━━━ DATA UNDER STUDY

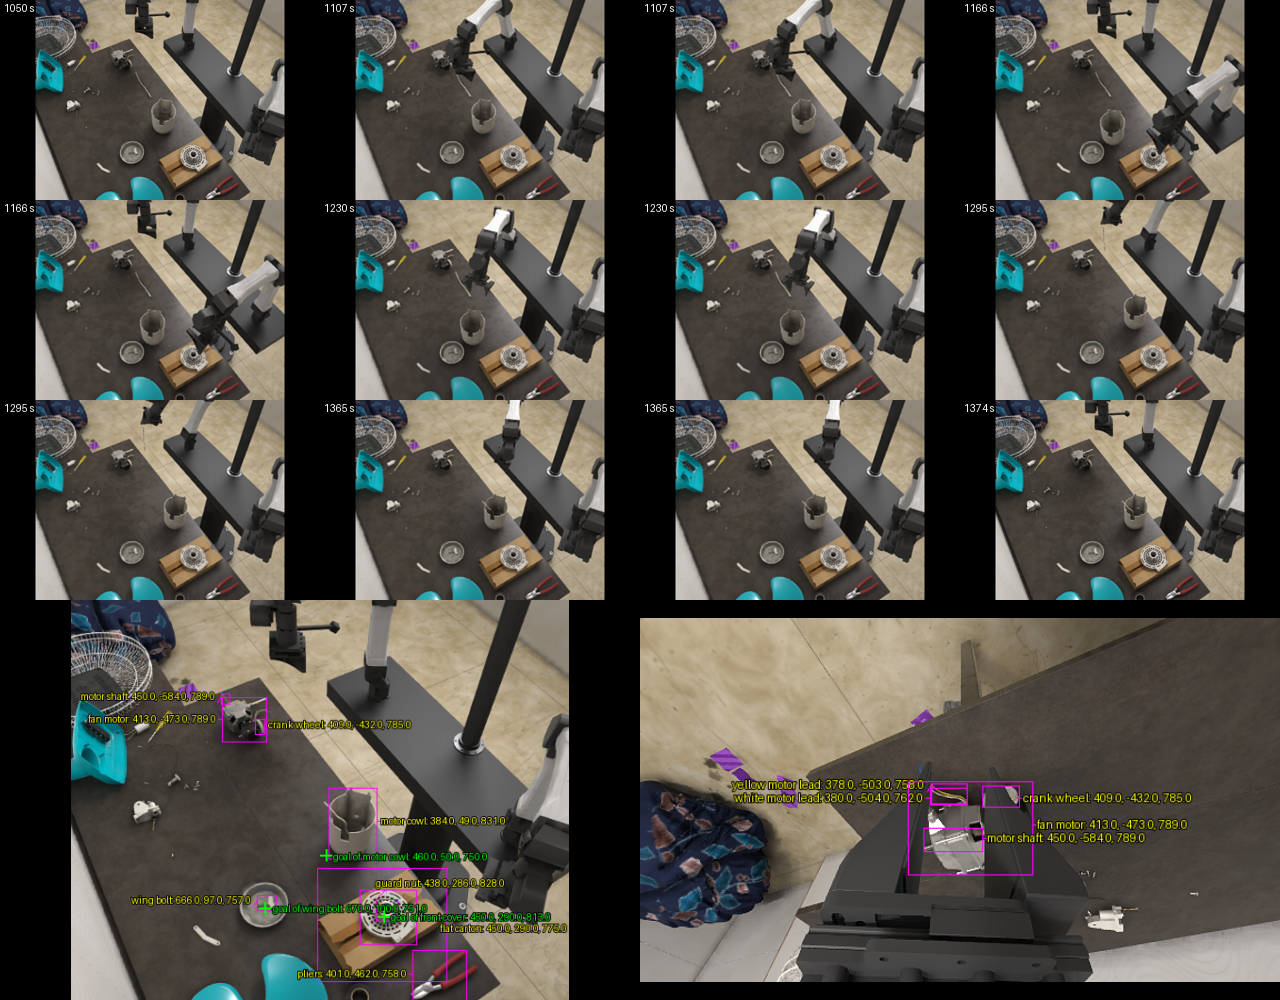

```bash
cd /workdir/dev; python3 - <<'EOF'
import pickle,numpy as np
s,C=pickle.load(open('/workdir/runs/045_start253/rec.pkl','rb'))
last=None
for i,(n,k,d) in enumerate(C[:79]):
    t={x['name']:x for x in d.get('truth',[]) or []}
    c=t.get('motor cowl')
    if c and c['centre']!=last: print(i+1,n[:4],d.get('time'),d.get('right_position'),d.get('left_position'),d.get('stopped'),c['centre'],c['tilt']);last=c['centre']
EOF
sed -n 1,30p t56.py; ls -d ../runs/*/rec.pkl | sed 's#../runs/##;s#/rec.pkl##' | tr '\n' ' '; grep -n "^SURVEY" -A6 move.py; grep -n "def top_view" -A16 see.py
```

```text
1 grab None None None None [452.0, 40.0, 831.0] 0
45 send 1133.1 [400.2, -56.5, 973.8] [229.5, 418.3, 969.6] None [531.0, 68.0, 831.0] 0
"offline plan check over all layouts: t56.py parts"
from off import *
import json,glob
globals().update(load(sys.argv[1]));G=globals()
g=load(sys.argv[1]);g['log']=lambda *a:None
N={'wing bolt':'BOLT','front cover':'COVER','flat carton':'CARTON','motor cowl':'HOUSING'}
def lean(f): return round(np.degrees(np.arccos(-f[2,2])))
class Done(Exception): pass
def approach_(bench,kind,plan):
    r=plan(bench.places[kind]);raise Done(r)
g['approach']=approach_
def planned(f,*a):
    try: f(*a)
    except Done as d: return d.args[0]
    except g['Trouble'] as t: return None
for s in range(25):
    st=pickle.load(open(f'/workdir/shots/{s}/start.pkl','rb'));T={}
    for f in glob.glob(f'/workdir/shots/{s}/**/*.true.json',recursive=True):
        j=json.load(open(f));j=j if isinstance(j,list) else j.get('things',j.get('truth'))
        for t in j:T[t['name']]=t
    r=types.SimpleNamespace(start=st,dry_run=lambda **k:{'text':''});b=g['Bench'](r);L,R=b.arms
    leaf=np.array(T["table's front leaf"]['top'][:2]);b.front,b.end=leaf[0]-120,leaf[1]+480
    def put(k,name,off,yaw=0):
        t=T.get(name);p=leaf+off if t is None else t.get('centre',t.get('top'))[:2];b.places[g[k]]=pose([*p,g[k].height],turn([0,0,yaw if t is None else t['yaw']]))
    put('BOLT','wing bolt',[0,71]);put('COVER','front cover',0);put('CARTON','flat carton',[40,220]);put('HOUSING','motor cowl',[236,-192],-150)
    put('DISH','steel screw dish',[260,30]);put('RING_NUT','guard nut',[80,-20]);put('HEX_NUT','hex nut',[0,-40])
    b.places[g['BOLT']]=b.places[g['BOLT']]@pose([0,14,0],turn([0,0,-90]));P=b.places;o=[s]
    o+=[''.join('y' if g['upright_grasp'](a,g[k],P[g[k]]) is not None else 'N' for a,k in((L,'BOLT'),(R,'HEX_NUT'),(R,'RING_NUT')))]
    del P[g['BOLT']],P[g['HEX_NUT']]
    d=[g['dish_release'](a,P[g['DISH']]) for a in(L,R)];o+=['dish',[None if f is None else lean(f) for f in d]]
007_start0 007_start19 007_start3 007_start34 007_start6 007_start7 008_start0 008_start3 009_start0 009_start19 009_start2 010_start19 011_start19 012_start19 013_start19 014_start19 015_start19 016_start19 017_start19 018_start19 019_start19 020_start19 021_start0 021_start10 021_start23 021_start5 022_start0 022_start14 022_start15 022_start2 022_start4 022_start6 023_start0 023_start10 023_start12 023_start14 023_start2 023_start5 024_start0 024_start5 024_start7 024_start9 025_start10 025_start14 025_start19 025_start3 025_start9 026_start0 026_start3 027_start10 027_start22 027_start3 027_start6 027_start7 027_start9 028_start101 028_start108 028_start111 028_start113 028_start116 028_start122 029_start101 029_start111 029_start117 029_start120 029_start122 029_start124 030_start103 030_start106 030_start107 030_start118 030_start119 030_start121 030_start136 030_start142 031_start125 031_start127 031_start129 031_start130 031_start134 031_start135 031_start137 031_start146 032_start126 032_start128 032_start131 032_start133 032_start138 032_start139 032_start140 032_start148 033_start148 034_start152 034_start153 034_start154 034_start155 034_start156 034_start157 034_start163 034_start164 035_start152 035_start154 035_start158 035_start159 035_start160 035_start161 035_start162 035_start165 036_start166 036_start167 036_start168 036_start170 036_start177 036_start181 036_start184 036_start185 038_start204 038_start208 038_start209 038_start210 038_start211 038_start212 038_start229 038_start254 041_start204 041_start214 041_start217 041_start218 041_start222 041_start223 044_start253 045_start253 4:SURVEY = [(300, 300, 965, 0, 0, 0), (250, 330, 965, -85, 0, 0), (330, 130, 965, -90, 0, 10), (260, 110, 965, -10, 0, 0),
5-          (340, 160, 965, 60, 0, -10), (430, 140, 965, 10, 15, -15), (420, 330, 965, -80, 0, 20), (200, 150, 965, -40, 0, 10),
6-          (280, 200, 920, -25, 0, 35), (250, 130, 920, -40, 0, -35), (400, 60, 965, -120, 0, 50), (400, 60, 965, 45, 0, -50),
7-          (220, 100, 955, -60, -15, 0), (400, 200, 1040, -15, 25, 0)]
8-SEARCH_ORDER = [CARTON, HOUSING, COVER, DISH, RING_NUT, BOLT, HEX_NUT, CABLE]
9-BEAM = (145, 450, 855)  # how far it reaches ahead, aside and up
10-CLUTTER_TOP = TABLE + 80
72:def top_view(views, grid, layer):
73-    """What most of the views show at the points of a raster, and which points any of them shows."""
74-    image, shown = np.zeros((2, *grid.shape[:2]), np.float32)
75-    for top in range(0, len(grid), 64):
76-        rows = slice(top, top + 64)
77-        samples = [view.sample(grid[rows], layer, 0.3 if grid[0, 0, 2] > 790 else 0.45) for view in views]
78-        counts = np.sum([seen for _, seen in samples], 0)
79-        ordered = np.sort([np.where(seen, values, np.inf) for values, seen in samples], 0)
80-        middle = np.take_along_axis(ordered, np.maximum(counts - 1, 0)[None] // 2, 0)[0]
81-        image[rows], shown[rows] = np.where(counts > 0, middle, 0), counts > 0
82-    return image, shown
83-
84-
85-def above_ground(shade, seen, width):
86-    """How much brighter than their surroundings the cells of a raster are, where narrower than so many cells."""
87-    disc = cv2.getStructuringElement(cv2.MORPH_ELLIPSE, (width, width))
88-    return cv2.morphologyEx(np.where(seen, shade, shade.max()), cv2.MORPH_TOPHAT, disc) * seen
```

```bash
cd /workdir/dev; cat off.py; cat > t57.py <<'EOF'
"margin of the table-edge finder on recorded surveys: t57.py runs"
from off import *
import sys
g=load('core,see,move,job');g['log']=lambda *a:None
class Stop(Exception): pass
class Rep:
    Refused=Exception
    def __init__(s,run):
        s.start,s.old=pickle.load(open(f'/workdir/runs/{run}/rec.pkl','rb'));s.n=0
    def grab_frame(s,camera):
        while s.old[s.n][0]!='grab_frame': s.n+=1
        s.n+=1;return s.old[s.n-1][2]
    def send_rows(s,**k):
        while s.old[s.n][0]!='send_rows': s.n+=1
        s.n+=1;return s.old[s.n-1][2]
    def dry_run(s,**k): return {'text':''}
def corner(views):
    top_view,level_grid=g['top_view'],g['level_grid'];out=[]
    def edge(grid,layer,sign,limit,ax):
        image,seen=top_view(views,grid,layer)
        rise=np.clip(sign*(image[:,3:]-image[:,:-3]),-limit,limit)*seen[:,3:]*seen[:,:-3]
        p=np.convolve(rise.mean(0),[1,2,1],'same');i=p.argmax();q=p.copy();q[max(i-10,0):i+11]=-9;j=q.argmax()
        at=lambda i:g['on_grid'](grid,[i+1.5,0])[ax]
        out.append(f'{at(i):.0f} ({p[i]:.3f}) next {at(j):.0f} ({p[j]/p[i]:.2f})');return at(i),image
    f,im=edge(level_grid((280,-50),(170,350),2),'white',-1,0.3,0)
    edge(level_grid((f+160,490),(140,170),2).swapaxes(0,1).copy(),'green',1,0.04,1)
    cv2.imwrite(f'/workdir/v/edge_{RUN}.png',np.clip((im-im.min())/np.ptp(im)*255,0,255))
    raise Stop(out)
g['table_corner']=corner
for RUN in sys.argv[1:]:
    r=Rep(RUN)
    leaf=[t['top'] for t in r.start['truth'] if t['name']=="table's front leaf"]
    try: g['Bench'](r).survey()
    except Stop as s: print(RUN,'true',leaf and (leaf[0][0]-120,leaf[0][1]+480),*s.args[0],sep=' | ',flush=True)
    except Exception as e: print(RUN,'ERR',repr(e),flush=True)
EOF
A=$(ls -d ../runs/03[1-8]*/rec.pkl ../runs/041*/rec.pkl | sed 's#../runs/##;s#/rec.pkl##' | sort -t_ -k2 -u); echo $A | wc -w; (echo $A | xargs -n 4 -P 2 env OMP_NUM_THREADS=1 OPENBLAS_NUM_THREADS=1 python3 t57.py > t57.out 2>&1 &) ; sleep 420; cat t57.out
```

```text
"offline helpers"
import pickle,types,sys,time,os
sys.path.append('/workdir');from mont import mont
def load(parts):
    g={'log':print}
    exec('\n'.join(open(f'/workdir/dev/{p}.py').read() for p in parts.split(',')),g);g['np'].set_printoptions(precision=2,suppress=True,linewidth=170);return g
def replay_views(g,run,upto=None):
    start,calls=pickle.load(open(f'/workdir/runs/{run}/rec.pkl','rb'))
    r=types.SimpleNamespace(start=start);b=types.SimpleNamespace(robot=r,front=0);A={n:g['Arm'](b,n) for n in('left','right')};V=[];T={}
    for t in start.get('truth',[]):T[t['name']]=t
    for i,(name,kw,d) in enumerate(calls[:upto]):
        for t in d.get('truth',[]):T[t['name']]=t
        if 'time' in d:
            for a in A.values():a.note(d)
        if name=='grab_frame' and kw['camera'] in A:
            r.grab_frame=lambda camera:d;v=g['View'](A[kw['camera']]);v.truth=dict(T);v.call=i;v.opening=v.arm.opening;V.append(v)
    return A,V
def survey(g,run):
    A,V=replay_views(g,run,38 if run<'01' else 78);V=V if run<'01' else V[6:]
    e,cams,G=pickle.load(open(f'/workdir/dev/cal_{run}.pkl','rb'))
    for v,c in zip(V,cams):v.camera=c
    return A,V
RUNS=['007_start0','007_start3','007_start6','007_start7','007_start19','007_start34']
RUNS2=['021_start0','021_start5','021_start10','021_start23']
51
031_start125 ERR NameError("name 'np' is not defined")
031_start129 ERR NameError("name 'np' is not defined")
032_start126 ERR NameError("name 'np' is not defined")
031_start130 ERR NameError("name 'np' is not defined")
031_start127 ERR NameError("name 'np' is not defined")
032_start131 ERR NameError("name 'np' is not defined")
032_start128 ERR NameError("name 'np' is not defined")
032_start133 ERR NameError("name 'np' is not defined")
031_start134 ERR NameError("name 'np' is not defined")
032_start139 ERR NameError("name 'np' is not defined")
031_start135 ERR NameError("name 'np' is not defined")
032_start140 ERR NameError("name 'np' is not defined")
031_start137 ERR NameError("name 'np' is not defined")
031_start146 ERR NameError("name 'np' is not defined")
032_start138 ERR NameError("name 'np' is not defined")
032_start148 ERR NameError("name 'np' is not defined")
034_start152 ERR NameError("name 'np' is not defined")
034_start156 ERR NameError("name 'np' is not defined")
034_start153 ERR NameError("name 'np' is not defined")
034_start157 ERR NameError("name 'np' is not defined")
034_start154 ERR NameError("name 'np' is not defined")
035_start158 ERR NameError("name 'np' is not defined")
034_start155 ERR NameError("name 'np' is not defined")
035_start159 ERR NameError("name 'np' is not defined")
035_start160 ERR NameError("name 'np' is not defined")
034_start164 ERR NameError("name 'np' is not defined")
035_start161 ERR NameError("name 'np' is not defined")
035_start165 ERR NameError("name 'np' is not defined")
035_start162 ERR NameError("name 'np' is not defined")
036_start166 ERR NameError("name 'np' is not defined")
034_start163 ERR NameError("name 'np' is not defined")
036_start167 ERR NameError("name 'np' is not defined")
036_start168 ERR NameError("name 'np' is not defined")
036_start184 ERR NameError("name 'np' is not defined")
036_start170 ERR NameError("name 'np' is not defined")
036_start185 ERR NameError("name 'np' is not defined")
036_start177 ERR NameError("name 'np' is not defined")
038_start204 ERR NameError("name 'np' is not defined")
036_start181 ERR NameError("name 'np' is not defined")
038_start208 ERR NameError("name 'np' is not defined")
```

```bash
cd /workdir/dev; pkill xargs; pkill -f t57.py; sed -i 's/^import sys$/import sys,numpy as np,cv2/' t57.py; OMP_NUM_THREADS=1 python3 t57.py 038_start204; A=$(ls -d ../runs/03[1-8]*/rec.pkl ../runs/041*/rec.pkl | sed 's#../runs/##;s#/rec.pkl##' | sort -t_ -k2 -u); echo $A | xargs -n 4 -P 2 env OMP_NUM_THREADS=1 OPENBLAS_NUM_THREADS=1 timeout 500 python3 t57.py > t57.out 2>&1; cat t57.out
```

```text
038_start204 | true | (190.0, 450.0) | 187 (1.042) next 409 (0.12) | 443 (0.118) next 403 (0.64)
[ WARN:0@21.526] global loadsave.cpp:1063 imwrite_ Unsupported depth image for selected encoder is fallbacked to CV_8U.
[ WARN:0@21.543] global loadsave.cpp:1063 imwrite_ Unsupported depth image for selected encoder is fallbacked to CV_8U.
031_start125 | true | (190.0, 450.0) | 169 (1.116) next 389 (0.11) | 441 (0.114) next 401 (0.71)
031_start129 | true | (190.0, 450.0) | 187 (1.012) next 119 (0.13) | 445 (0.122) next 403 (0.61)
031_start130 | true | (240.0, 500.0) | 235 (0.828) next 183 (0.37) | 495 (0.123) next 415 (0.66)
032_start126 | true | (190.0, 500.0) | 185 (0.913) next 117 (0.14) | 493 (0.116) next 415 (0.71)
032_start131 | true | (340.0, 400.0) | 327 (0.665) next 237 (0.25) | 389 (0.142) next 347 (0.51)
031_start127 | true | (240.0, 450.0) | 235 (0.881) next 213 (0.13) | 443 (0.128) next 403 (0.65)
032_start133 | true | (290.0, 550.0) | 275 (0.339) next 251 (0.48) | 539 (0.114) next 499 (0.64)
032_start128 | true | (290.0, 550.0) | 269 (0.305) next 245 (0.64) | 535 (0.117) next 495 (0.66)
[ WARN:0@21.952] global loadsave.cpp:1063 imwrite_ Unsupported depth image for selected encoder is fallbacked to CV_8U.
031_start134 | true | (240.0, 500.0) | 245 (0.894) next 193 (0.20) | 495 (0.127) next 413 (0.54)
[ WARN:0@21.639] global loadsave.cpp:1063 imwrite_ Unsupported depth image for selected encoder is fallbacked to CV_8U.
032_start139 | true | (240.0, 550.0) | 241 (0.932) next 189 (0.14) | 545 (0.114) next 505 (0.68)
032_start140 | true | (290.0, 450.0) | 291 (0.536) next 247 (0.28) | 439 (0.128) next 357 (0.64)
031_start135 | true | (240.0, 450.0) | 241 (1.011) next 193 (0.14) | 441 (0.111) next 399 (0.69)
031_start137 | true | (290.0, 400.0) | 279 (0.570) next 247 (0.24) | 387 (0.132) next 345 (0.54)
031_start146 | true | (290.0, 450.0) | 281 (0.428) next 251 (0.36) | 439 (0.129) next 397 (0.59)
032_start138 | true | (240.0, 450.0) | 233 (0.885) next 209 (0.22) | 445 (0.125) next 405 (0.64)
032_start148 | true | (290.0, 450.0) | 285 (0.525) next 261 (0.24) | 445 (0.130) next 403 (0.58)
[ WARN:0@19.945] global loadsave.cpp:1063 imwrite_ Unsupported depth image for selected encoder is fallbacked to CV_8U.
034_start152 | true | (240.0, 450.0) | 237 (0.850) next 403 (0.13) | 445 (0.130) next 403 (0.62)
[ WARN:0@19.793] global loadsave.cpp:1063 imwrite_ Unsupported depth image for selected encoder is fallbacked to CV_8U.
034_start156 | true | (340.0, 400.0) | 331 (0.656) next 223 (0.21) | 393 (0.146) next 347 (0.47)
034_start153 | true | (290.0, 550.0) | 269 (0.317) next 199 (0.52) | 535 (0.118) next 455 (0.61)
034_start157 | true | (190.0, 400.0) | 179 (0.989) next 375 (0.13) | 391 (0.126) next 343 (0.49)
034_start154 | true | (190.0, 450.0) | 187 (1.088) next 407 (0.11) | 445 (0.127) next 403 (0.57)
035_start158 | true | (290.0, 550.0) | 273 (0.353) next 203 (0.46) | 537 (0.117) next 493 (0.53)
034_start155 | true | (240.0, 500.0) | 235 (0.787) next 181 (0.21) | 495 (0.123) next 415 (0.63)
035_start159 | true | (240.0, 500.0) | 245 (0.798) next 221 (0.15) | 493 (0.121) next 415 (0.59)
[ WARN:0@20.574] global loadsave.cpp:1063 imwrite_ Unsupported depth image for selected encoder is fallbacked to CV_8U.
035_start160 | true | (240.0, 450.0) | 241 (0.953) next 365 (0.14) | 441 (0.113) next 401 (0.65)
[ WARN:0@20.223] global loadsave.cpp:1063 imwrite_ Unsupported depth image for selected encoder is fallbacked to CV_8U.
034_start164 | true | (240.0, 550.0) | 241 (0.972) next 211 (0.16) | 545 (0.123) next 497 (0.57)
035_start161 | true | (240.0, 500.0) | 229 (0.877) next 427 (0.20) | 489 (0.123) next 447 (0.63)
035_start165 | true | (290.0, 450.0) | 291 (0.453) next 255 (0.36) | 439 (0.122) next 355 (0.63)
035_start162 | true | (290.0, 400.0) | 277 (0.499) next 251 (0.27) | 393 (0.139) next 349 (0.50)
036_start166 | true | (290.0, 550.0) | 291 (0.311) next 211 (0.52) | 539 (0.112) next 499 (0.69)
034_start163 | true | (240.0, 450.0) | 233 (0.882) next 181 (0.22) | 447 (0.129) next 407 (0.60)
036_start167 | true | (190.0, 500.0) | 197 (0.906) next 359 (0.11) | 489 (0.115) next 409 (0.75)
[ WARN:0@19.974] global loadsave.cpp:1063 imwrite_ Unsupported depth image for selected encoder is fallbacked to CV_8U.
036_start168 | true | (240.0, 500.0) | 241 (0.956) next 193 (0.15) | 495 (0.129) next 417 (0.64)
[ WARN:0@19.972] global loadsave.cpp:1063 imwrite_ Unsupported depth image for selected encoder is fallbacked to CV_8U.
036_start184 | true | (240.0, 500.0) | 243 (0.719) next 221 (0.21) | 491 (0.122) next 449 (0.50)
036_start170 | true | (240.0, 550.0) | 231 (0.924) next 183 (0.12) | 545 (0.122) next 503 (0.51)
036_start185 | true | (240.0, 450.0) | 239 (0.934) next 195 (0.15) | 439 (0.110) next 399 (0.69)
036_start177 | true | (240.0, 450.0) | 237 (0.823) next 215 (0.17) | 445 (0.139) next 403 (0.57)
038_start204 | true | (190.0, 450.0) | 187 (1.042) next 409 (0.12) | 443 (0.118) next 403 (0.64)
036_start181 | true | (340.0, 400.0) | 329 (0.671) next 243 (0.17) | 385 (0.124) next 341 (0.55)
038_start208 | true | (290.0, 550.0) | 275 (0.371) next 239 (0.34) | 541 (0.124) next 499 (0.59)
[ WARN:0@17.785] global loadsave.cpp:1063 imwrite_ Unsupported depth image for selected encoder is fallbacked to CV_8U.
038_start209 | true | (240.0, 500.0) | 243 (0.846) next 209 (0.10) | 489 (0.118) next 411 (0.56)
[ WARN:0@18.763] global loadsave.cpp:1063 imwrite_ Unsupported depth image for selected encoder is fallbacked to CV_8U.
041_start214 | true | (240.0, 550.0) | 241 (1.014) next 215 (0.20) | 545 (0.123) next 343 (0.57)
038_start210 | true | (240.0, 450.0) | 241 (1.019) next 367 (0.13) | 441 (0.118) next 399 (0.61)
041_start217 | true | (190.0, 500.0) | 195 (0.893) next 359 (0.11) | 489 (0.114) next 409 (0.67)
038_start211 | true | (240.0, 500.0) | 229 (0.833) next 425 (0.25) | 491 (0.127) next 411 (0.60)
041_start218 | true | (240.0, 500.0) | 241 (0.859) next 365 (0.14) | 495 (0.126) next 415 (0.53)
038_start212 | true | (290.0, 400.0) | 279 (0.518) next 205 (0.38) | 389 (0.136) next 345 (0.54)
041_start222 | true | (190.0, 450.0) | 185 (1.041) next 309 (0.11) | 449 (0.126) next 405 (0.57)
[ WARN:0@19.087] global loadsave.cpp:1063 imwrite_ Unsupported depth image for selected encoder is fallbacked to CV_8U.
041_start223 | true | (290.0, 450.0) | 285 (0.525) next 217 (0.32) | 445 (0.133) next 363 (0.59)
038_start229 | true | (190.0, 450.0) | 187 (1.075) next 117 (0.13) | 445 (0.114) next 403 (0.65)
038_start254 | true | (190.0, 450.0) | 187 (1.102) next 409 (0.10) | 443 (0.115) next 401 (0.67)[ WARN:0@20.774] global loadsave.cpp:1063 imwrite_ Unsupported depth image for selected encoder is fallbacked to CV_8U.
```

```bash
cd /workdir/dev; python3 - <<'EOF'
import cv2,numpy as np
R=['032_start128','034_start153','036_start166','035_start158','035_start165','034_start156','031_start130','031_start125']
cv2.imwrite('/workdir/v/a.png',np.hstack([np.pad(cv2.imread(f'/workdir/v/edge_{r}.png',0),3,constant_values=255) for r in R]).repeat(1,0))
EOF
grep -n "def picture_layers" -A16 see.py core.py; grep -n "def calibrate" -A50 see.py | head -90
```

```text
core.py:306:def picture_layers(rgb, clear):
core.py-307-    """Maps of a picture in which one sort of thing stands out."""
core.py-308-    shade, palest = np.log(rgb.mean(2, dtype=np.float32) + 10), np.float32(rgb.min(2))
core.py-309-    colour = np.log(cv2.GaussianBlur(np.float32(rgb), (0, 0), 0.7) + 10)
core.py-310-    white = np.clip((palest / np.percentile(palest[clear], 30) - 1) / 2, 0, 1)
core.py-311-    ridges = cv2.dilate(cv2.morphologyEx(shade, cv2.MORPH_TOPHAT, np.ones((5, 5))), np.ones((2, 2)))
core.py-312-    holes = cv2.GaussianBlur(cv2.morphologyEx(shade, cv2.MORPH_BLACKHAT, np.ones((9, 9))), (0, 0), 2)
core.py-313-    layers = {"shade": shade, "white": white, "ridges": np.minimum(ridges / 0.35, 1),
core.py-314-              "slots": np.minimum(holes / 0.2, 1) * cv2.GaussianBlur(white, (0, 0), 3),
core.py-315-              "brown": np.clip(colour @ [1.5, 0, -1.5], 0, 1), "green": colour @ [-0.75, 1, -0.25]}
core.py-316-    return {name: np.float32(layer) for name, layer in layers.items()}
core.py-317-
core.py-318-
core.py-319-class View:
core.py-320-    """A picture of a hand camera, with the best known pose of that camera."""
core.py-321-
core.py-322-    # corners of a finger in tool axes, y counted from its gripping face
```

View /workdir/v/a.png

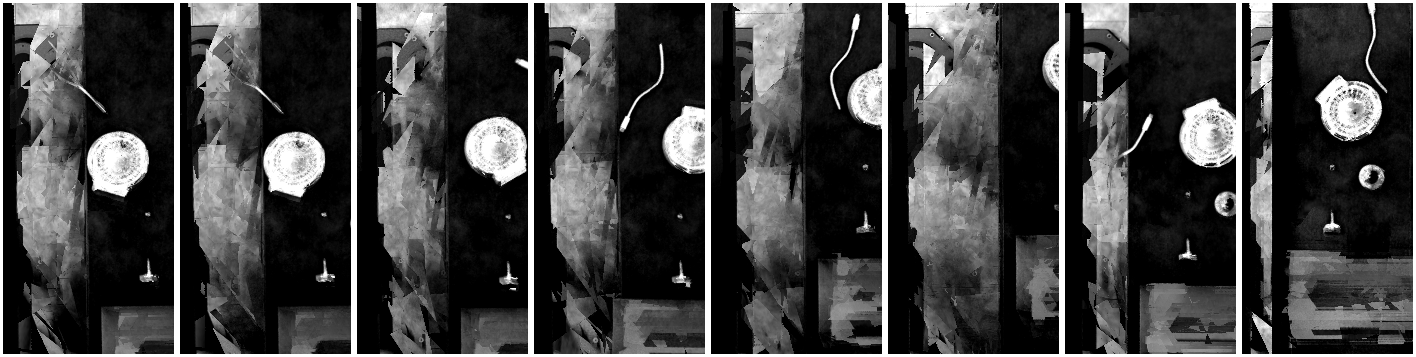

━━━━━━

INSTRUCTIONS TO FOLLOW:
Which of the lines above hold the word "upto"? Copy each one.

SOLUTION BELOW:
def replay_views(g,run,upto=None):
    for i,(name,kw,d) in enumerate(calls[:upto]):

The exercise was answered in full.